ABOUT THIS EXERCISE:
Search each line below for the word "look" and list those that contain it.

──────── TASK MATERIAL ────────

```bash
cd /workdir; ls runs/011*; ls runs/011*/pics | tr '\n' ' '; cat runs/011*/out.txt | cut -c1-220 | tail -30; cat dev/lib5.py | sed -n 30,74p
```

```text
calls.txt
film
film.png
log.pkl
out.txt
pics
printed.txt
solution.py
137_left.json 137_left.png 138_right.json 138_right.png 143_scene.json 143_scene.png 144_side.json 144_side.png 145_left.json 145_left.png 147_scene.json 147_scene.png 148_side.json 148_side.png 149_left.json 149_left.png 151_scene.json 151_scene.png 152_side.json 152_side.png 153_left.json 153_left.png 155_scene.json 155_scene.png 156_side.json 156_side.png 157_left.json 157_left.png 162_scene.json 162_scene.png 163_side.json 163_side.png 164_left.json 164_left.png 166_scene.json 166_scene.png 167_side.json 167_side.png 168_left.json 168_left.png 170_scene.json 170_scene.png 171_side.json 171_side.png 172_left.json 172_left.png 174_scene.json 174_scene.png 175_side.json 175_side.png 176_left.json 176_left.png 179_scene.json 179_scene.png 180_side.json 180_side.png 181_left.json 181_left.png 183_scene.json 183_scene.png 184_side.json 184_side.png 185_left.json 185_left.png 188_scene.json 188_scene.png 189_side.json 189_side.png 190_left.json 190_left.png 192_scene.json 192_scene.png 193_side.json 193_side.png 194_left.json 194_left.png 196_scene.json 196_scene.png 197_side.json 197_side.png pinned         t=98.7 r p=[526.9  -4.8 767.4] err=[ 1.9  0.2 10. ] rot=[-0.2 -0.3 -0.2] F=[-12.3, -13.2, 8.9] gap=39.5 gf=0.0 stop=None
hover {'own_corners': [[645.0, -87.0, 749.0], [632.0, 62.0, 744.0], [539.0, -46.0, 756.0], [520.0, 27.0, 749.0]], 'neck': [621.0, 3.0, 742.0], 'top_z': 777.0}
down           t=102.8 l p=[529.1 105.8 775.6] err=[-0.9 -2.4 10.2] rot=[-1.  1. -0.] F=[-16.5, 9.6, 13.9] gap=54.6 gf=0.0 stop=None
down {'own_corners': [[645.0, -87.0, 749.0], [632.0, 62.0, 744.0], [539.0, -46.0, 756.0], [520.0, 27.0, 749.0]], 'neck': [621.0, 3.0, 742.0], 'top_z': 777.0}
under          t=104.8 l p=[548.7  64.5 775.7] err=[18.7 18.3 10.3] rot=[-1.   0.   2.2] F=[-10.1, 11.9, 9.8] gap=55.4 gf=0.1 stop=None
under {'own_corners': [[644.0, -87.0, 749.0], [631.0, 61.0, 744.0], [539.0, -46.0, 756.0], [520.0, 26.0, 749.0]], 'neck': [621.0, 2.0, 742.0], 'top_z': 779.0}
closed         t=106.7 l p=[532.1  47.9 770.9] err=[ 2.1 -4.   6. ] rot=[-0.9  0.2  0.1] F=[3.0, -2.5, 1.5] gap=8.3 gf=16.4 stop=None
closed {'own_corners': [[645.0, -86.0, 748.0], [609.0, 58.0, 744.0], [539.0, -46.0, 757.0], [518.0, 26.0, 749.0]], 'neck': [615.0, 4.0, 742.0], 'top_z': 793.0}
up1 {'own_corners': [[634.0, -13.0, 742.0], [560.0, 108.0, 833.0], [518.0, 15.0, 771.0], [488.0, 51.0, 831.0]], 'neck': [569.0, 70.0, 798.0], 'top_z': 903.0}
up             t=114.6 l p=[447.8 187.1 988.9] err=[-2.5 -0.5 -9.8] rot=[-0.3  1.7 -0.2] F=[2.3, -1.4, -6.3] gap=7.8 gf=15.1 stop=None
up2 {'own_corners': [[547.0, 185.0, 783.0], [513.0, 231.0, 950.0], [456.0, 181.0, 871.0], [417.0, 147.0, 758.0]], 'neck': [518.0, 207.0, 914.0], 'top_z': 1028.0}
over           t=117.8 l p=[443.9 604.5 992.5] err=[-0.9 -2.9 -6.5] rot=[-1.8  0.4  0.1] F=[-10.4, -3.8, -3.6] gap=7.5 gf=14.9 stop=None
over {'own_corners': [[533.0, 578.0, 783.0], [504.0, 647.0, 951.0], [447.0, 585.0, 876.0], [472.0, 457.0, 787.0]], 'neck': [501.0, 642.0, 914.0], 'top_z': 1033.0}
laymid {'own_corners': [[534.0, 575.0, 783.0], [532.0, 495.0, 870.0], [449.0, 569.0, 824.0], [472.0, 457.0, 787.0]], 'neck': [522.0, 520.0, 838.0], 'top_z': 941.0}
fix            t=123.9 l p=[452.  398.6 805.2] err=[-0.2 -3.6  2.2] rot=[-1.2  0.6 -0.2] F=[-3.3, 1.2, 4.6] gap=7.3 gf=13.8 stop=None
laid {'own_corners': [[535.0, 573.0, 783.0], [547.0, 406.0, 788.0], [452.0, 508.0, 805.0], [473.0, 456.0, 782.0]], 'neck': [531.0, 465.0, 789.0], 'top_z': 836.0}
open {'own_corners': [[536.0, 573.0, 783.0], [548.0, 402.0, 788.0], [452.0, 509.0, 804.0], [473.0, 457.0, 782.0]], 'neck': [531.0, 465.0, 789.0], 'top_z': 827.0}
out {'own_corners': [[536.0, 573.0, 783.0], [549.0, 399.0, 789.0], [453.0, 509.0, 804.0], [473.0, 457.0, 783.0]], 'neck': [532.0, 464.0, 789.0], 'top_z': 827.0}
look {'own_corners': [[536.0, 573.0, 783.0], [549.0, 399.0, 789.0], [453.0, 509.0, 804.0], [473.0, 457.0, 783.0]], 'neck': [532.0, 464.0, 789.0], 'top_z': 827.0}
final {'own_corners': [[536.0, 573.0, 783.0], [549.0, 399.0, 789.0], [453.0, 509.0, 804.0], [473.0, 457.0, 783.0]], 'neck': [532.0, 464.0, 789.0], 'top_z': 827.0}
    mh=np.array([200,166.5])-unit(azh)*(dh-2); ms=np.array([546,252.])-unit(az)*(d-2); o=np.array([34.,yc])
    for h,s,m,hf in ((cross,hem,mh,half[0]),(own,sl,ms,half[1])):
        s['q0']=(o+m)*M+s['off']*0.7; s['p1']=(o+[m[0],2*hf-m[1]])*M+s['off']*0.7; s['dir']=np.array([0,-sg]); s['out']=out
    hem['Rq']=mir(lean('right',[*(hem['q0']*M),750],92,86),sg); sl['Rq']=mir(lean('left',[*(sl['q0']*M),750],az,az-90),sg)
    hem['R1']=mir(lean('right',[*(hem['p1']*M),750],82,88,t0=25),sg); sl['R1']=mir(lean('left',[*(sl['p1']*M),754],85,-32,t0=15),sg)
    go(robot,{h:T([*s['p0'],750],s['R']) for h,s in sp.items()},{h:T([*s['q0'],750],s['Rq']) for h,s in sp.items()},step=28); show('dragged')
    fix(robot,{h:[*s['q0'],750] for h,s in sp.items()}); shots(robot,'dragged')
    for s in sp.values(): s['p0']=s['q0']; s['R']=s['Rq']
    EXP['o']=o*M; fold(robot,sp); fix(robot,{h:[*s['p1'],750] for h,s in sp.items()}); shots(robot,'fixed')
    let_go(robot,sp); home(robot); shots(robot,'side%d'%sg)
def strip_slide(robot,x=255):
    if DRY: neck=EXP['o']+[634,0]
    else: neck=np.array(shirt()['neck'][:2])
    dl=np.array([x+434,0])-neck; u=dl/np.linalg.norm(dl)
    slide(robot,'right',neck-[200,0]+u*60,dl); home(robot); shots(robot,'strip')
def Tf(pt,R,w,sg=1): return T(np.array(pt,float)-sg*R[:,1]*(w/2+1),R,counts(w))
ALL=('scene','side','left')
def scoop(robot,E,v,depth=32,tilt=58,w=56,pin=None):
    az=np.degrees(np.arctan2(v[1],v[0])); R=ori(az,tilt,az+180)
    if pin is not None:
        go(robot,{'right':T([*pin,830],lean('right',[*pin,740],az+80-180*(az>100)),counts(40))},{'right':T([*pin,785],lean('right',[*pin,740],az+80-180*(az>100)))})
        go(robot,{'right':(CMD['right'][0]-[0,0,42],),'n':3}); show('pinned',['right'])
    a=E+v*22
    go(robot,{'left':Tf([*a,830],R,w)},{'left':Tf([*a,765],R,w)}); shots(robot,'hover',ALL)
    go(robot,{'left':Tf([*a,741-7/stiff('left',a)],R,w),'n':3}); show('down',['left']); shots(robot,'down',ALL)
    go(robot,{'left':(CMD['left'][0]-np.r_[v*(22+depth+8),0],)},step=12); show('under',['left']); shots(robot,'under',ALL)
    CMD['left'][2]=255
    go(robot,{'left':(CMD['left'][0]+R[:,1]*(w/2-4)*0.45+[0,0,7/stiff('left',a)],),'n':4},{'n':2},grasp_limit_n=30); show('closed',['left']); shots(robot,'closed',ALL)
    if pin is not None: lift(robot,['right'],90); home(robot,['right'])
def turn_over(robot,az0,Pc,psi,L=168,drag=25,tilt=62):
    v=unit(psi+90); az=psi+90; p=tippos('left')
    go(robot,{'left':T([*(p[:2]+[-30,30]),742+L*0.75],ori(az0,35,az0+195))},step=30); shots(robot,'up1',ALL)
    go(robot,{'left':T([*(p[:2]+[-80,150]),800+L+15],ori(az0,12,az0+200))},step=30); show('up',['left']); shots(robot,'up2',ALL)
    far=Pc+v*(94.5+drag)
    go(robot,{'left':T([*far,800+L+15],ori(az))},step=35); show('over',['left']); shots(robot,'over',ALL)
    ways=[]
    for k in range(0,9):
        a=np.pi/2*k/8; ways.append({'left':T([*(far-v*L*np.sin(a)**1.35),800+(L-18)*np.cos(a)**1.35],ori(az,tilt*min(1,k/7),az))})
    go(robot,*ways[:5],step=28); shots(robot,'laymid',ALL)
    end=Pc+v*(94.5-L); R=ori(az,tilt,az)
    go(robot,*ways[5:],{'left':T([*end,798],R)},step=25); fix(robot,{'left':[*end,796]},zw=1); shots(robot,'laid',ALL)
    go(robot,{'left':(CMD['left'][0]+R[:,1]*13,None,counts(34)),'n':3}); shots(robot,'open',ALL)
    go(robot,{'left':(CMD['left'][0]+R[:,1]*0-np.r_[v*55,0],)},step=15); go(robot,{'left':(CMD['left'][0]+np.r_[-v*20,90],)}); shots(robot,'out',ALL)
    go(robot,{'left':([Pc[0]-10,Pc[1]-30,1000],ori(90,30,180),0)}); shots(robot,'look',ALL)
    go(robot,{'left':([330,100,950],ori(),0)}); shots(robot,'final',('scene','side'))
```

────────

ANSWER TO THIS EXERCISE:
look {'own_corners': [[536.0, 573.0, 783.0], [549.0, 399.0, 789.0], [453.0, 509.0, 804.0], [473.0, 457.0, 783.0]], 'neck': [532.0, 464.0, 789.0], 'top_z': 827.0}
    go(robot,{'left':([Pc[0]-10,Pc[1]-30,1000],ori(90,30,180),0)}); shots(robot,'look',ALL)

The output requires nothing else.